- Born: Peter Vardy 4 March 1947 (age 79) Houghton-le-Spring, England
- Education: Chorister School, Durham Durham School
- Occupation: Businessman

= Peter Vardy (businessman) =

British businessman

Sir Peter Vardy DL (born 4 March 1947) is an English businessman. In the Sunday Times Rich List 2009 ranking of the wealthiest people in the United Kingdom, he placed 388th with an estimated fortune of £140 million.

Vardy attended the Chorister School in Durham (1956–1961) and Durham School.

==Business interests==
Vardy took control of the family's Ford car dealership in 1976 after the death of his father who had founded the business. He expanded the business from one dealership in the northeast of England with six staff, to a group of more than 100 dealerships with over 6,000 staff.

Following the sale of Reg Vardy plc, the Vardy Group of Companies was launched in Durham, comprising the Vardy Property Group, led by his elder son Richard, and Peter Vardy Ltd, a new motor group established in Scotland and led by his other son, Peter Vardy Jnr

==Awards and recognition==
Vardy has been awarded several business and industry awards, as well as an honorary doctorate in Business Administration (University of Sunderland, 1995) and an honorary Doctorate of Laws (Eastern University of Philadelphia, USA, 2009). He received a knighthood for services to education in the Queen's Birthday Honours List of 2001, as well being appointed a Deputy Lieutenant of Tyne and Wear in 2002 and the Freedom of the City of Sunderland in 2011.

==Educational and philanthropic work==
Vardy established a charity, The Vardy Foundation, in 1989, and has supported a range of education, rehabilitation and community causes in the United Kingdom and abroad. In 2015, both he and his wife, Lady Margaret Vardy, received the Beacon Award for Philanthropy for Impact and Dedication.

=== Emmanuel Schools Foundation ===
In 1989, Vardy responded to a request from the then education secretary Kenneth Baker and Prime Minister Margaret Thatcher to build one of the first City Technology Colleges, which enlisted business people to work with educationists to raise educational standards in areas where educational standards were poor. He sponsored the building of Emmanuel City Technology College in Gateshead, and subsequently under the Tony Blair initiative sponsored a further three Academies: The King's Academy in Middlesbrough (2003), Trinity Academy in Thorne, Doncaster (2005) and Bede Academy in Blyth, Northumberland which opened in September 2009. These four schools form the Emmanuel Schools Foundation, a coalition of schools with a Christian ethos based in the north of England. All of the schools have received Ofsted ratings from "good" to "outstanding". In October 2010, Vardy transferred sponsorship of the schools to the United Learning Trust, another sponsor of academies who operate over thirty schools nationwide.

=== Other charitable activities ===
Vardy began to support people, who through alcohol and drug misuse or on leaving custodial sentences, found themselves homeless.
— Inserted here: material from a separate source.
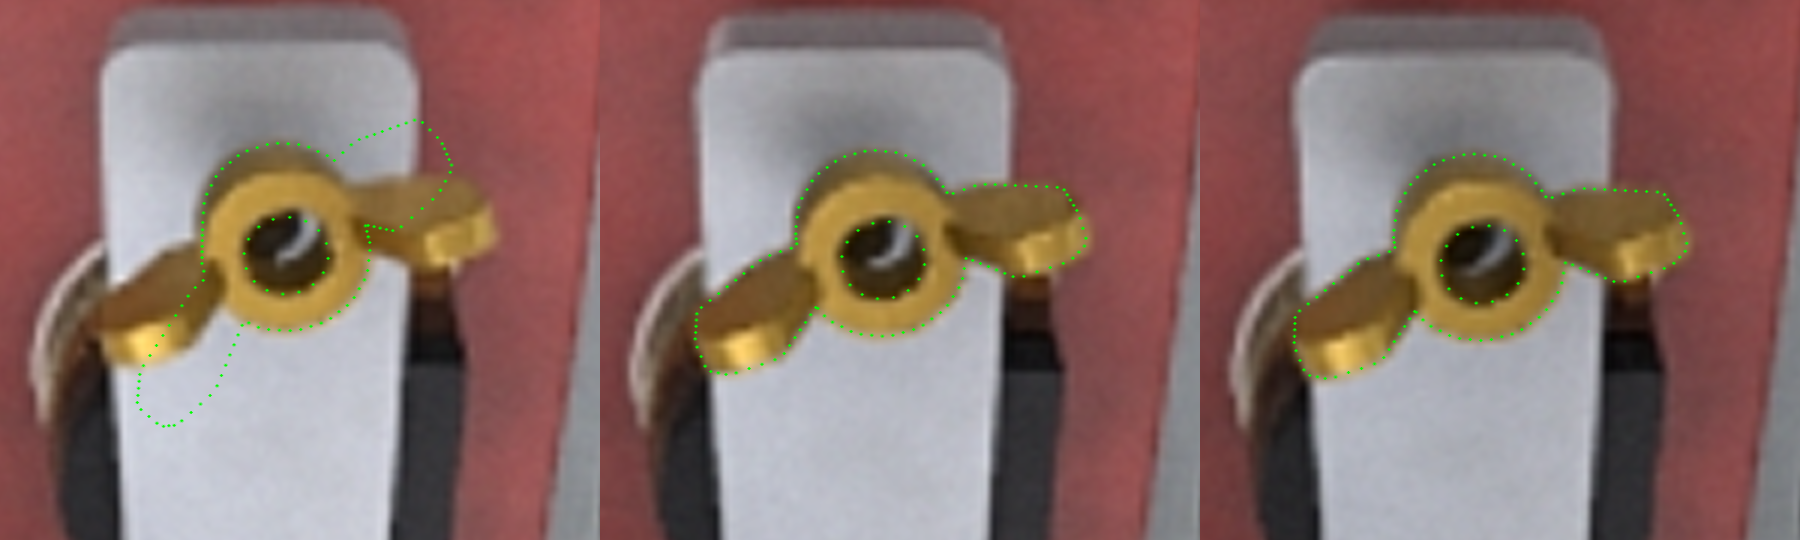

The Vardy Foundation is partnering with Betel International who operate homes in 20 countries.

The Foundation plans to support three centres in the northeast providing a home and meaningful work. The first opened in Hexham in September 2011 and a women's house was planned for opening in 2017.

He is a director of the Durham and Tees Valley Community Rehabilitation Company, which has set up a charity called ARCC, to support the Probation Service's work in the north east.

After seeing the distress caused by family breakdowns in the UK, Vardy visited Chicago in 2011 and was introduced to Dr Dave Anderson of Safe Families for Children, an established charity in the US, which has helped reduce the number of children going into state care by almost 50%. Following this, Vardy established Safe Families for Children in the UK in 2012, and by using volunteers has seen the charity develop throughout England working with 31 local authorities and seeing reductions of up to 17.5% in the first years of operation.

He is also on the Board of Trustees of the Sunderland A.F.C. charity, Foundation of Light, after being a lifelong supporter of the team.